Novel ways presented to mitigate combination therapy toxicity in EGFR-mutant advanced NSCLC

As the standard of care for patients with EGFR-mutant advanced non-small cell lung cancer (NSCLC) evolves, international research efforts continue to try to balance efficacy and toxicity, as illustrated by two studies presented at the European Lung Cancer Congress 2025 (Paris, 26–29 March).

The single-arm phase II ETOP AMAZE-lung trial sought to provide an alternative to amivantamab plus chemotherapy for patients after progression on osimertinib and demonstrated modest yet durable efficacy with the combination of amivantamab, lazertinib and bevacizumab (Abstract 9MO). The primary endpoint of confirmed objective response rate (ORR) was 33% at 12 weeks among 60 patients in the primary efficacy cohort, which met with the study’s pre-defined success criterion of ORR >20%. Among 61 patients evaluated, the best overall response was stable disease in 51%, partial response in 39%, disease progression in 5% and not evaluable in 5%, with median duration of response of 13.9 months (95% confidence interval [CI] 8.3–not estimable). Median progression-free survival was 10.9 months (95% CI 5.3–not estimable) and median overall survival (OS) was 15.5 months (95% CI 12.3–not estimable).

In total, 43% of patients experienced grade 3–4 treatment-related adverse events (TRAEs) and one-fifth of patients discontinued any agent due to TRAEs. The most common grade 3–4 TRAEs were acneiform and maculo-papular rash.

“Overall, the efficacy results were not remarkable but they were long lasting,” says Prof. Julien Mazières from Toulouse University Hospital, Toulouse, France. “It is reassuring that bevacizumab did not appear to add significant toxicity to that of amivantamab plus lazertinib. The triple combination seems to represent a reasonable chemotherapy-free alternative, but we need more mature data with larger patient numbers and ideally, a head-to-head randomised trial versus amivantamab plus chemotherapy,” he adds.

Results were also presented from the COCOON trial, which found a significantly reduced incidence and severity of skin AEs when using a prophylactic enhanced dermatologic regimen compared with standard dermatologic management following the initiation of amivantamab plus lazertinib for the first-line treatment of EGFR-mutated advanced NSCLC (Abstract 10MO). The COCOON regimen comprised oral doxycycline or minocycline, topical clindamycin lotion on the scalp, chlorhexidine on the nails, and ceramide-based moisturiser on the body and face. At the first pre-planned interim analysis (median follow-up of 4.2 months), the primary endpoint of incidence of grade ≥2 dermatologic AEs in the first 12 weeks was met. There was a significant halving of grade ≥2 dermatologic AEs from 76.5% with standard dermatologic management to 38.6% with the COCOON regimen (p<0.0001), the greatest (~70%) reduction being reported for scalp AEs (29% versus 9%). There was also a reduction in grade 3 dermatologic AEs, from 8.8% with standard management to 4.3% with the COCOON regimen. Importantly, rates of AE-related amivantamab and lazertinib discontinuations were lower with the COCOON regimen than with standard management, both for dermatologic AEs (1% versus 4%) and any AEs (11% versus 19%).

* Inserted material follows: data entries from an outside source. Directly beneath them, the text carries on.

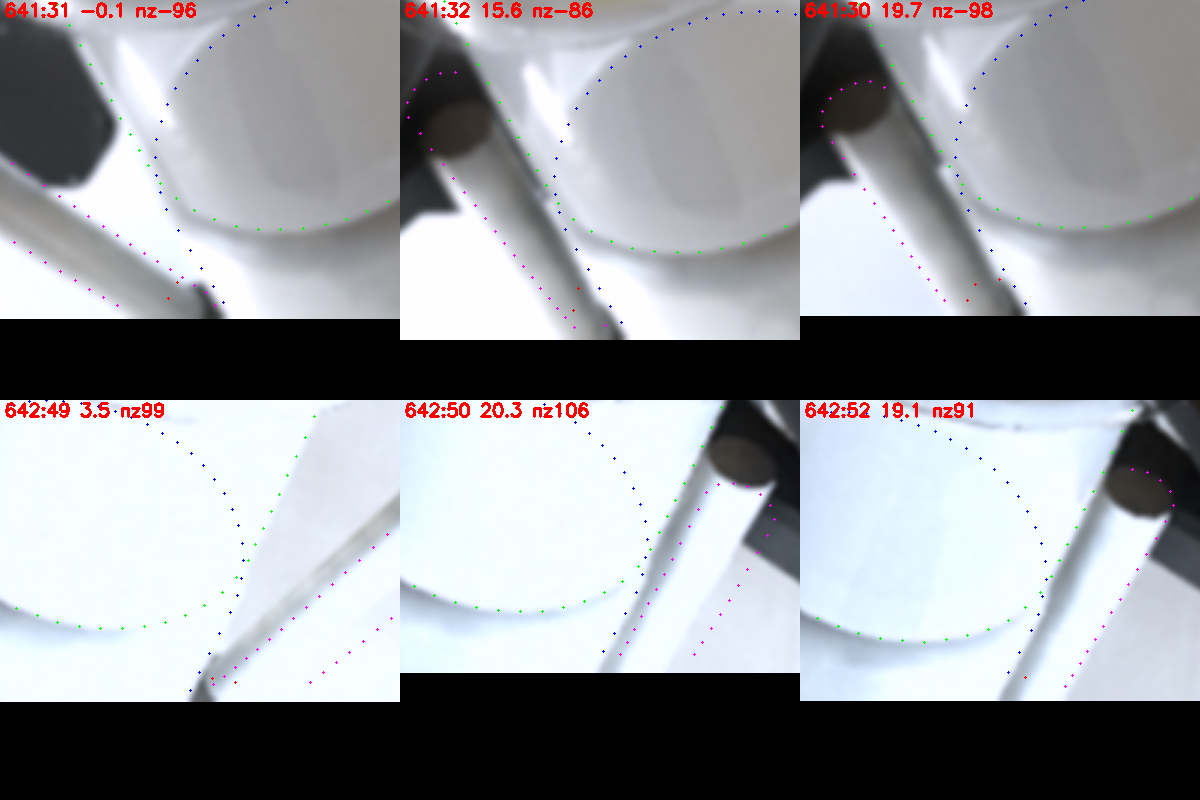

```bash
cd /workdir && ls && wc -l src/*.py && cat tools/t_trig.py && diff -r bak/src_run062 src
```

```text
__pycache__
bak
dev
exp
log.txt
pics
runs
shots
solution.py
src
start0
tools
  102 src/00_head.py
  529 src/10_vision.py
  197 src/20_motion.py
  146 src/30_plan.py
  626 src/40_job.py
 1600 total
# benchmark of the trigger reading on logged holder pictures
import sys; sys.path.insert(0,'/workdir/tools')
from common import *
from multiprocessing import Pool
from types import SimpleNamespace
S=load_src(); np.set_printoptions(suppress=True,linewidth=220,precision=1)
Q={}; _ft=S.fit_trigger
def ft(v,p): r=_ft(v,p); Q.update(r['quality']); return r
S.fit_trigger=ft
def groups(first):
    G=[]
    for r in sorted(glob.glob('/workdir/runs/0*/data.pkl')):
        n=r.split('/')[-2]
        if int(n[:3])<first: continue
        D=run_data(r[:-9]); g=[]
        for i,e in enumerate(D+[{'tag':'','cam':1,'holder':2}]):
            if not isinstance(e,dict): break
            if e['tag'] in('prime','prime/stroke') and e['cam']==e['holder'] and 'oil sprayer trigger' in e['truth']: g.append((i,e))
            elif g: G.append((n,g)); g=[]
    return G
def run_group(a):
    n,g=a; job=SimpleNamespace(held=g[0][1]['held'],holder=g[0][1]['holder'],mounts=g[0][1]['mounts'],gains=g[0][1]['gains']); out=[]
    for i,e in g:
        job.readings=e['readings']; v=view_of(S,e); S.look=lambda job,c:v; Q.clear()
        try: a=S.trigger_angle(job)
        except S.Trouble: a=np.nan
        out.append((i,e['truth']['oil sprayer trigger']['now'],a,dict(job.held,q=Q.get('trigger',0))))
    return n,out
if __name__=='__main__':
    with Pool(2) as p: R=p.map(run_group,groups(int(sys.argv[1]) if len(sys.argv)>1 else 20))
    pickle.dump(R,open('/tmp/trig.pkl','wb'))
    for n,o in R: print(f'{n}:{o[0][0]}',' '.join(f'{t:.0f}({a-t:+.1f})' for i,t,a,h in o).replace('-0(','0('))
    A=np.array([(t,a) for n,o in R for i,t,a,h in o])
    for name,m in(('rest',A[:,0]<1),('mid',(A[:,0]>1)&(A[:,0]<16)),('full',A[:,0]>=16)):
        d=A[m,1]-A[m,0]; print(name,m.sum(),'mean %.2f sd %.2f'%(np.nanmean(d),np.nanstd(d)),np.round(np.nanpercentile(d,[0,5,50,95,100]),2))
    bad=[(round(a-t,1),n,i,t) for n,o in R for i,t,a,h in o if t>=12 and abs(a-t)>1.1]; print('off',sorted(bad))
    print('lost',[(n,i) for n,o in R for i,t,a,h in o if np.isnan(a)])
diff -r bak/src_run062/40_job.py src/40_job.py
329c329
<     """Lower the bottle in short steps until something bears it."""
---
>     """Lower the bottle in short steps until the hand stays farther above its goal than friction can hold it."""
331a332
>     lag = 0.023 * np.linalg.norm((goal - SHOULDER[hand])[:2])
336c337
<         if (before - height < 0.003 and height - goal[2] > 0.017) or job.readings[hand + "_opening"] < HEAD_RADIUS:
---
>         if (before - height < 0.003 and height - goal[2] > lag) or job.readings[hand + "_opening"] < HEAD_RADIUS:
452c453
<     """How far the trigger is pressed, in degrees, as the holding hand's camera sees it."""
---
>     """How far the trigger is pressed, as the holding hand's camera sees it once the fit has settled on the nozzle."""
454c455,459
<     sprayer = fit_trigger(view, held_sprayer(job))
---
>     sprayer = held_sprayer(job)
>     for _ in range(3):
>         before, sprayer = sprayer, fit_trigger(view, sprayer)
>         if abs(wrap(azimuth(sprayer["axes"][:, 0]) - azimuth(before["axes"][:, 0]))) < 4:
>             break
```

“Traditionally, skin reactions have been managed reactively, once they emerge, but having an effective regimen that can be used prophylactically may allow patients to stay on treatment longer. This is particularly important given that use of amivantamab plus lazertinib is expected to increase with the release of final OS data from the MARIPOSA trial at the Congress ,” observes Mazières. However, he remains cautious about the COCOON regimen owing to the relatively high dose of doxycycline/minocycline (100 mg twice daily) compared with the standard dose in many countries, and the prolonged duration of the regimen (12 weeks).

“There are many combination regimens currently undergoing clinical trials for the treatment of EGFR-mutant advanced NSCLC, including the combination of tyrosine kinase inhibitor (TKI) plus anti-angiogenic agents, TKI plus chemotherapy, or bispecific antibody, such as amivantamab, plus chemotherapy, but with each combination we must deal with different toxicities. The key is to be aware of how to prevent, detect and treat these toxicities as early as possible,” concludes Mazières.